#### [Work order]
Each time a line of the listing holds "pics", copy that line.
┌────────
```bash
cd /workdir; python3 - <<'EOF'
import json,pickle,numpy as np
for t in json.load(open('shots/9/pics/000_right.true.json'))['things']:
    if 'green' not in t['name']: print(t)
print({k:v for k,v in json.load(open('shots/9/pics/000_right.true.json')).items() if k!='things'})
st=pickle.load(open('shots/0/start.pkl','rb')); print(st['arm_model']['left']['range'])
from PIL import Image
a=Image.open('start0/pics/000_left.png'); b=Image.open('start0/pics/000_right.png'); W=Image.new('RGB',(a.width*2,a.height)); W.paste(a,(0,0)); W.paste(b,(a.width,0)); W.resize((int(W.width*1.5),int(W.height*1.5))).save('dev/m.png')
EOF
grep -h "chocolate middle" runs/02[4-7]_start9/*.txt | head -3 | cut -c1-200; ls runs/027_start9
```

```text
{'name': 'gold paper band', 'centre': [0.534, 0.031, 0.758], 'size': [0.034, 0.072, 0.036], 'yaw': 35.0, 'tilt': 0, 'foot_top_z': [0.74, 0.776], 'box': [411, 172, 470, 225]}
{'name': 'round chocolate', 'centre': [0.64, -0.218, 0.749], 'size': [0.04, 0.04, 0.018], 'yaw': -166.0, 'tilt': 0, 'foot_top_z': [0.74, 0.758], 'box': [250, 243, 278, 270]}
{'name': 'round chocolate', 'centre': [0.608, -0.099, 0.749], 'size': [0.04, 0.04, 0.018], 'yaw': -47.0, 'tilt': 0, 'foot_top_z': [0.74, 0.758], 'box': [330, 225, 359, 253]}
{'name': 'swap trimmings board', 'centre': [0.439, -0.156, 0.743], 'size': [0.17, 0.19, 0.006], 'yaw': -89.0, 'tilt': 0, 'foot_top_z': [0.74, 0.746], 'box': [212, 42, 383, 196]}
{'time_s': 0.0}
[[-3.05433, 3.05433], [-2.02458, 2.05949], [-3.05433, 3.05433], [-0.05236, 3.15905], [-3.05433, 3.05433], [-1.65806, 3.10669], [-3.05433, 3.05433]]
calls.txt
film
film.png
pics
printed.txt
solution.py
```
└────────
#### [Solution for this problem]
for t in json.load(open('shots/9/pics/000_right.true.json'))['things']:
print({k:v for k,v in json.load(open('shots/9/pics/000_right.true.json')).items() if k!='things'})
a=Image.open('start0/pics/000_left.png'); b=Image.open('start0/pics/000_right.png'); W=Image.new('RGB',(a.width*2,a.height)); W.paste(a,(0,0)); W.paste(b,(a.width,0)); W.resize((int(W.width*1.5),int(W.height*1.5))).save('dev/m.png')
pics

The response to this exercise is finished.